Using modern statistical measurement error methodologies and analysis, this project aims to efficiently and accurately discover and characterize predictive models of responses associated with abnormal growth development in young children and adults.

Project Leader(s): 

Postdoctoral fellow: Dr. Taraneh Abarin, Public Health Sciences, University of Toronto

Lead faculty member: Dr. Laurent Briollais, Public Health Sciences, University of Toronto

Using modern statistical measurement error methodologies and analysis, we aim to efficiently and accurately discover and characterize predictive models of responses associated with abnormal growth development in young children and adults. This proposal is unique in scope and vision by addressing health issues that threaten the sustainability of the health care system.
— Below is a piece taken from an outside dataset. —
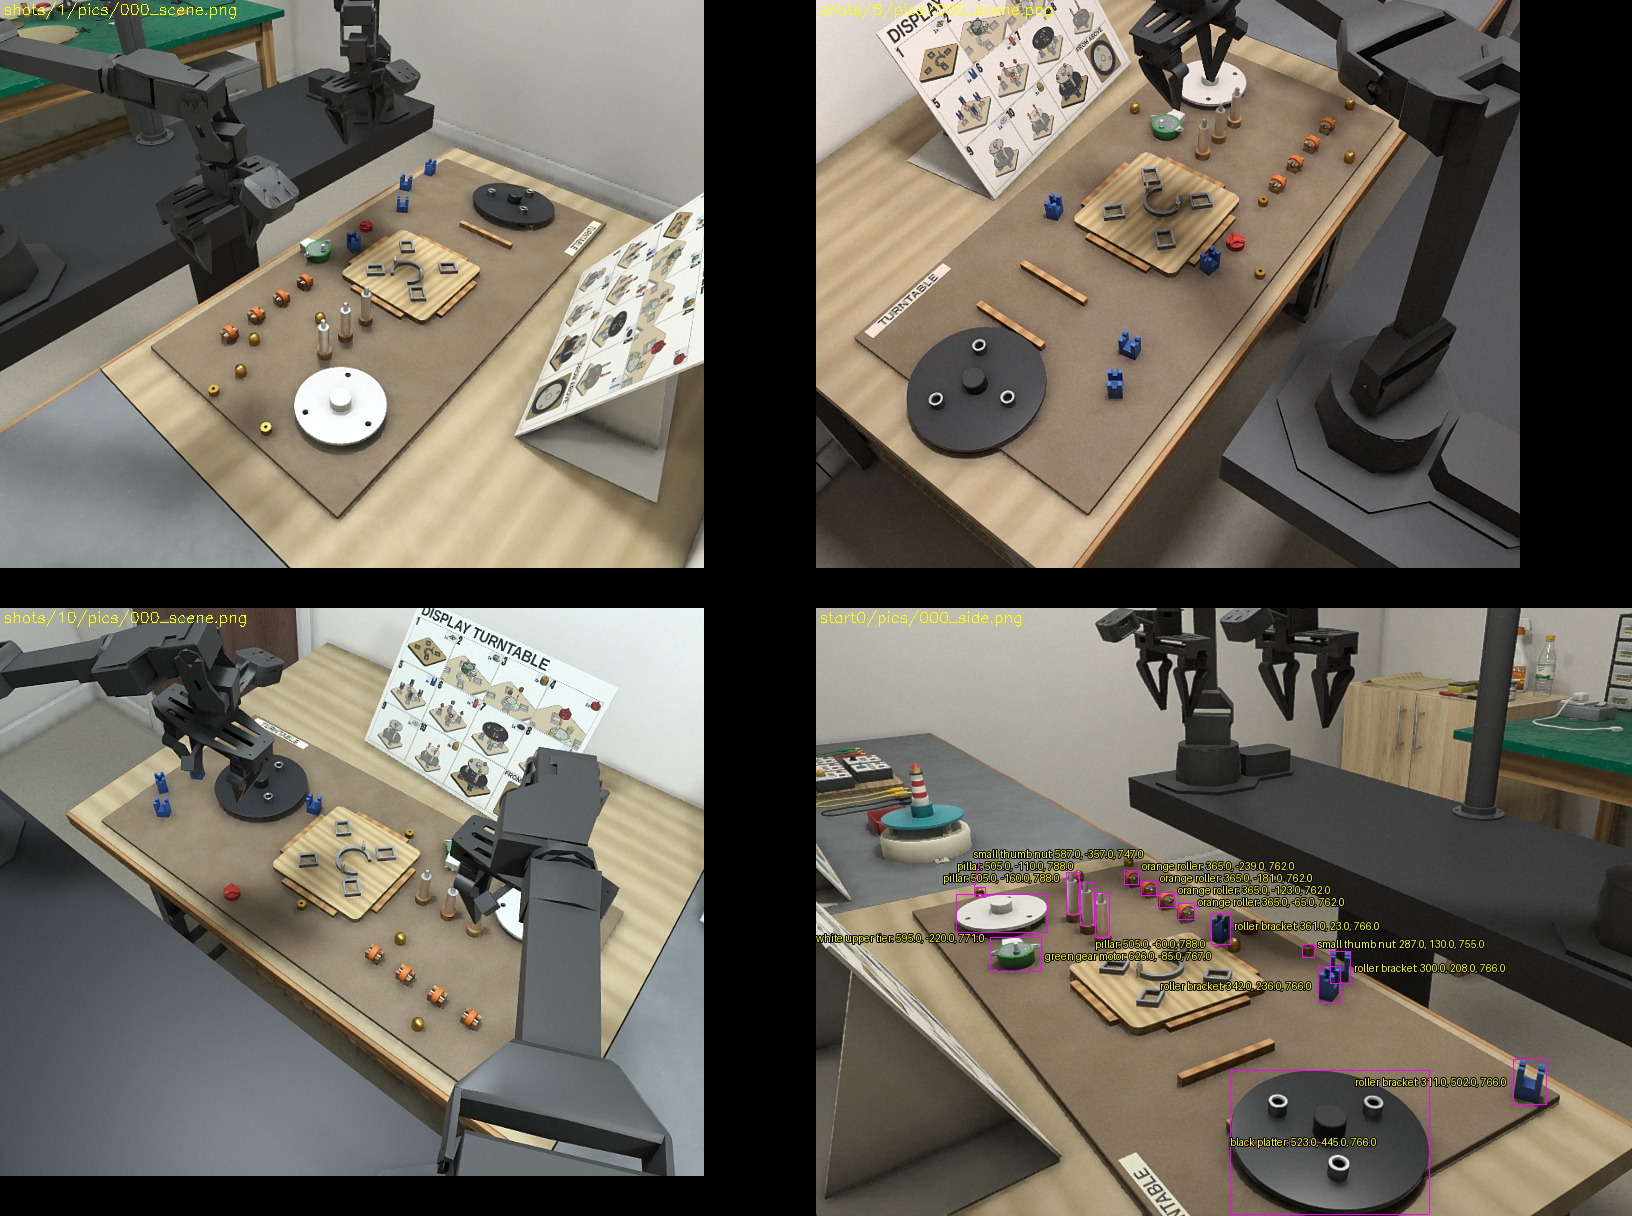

It integrates the state-of-the-art statistical methodologies into novel analytic capability, incorporates the investigations of a world-leading team of reproductive scientists, provides Ontario researchers, through an international collaboration, access to a unique 21 year pregnancy cohort study (RAINE cohort), and focuses analysis of this Cohort on outcomes that can be directly applied to improve the health of young children and adults. It also offers through partnership with potential industry partners some opportunities to implement new screening and diagnostic capabilities into future pregnancy and child cohorts in Ontario, and thus positively impacts the health and well being of women and their children.